Government and Politics

August 12, 2022

From: County of Merced

The Merced County Probation Department is slated to receive a multi-million grant to help rehabilitate justice-involved individuals through job skills training, supportive services, and treatment options.

The funding comes from Proposition 47, a 2014 voter-approved initiative that reduced the penalties for some nonviolent crimes from felonies to misdemeanors and directed the state incarceration savings to be used to help justice-involved people rehabilitate their lives.

On July 25, 2022, the Board of State and Community Corrections awarded $125 million to 24 government and community-based organizations to fund a variety of recidivism-reduction programs.

The Merced County Probation Department will receive a total of $6 million dollars in state funds from September 1, 2022 to June 1, 2026 to implement a more robust pretrial diversion program that is for individuals who have mental health or substance use disorders.

The pretrial program will include a dedicated clinical team that will provide mental health services, substance use disorder treatment, intensive case management, restorative justice, job skills training/employment services, and housing related support.

Chief Probation Officer Kalisa Rochester held several planning meetings with community leaders, including public and private health service providers and Community Based Organizations—several of which were staffed by formerly justice-involved individuals—to design a program that would assist the County’s most socially vulnerable population.

Rochester noted in her proposal, “Jails and prisons have become America’s de-facto mental health facilities; however, they are not built, financed or structured to provide adequate mental health services.

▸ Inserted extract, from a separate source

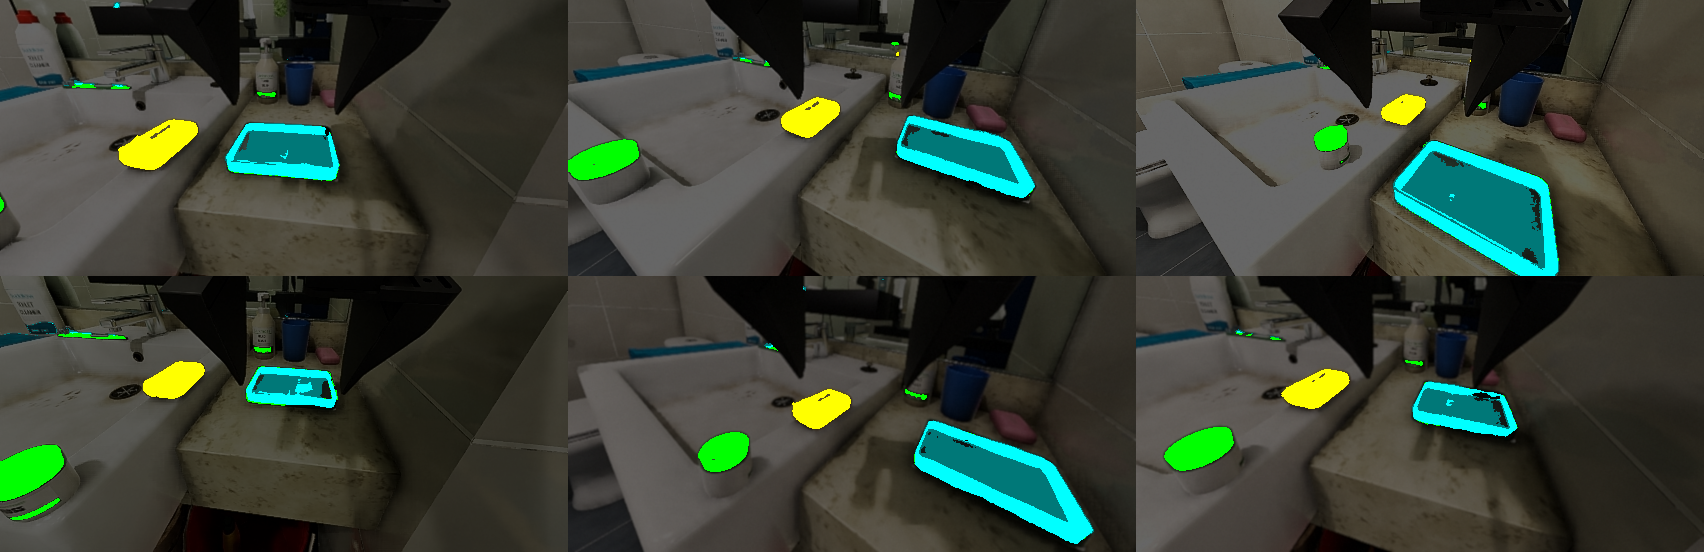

Our pretrial services program creates a framework for behavioral health, justice system partners, and community stakeholders to work collaboratively across systems to provide evidence-based programming to forward the dual goals of individual recovery and public safety risk reduction.”

The Merced County Probation Department will invite governmental and non-governmental agencies to collaborate on a Request for Proposal (RFP) that will create a community-based treatment program that is aligned with Maslow’s Hierarchy of Needs. It is anticipated that at least 65 percent of the grant funding will go toward contracts with Non-Governmental Organizations to carry out the mission of the pretrial program.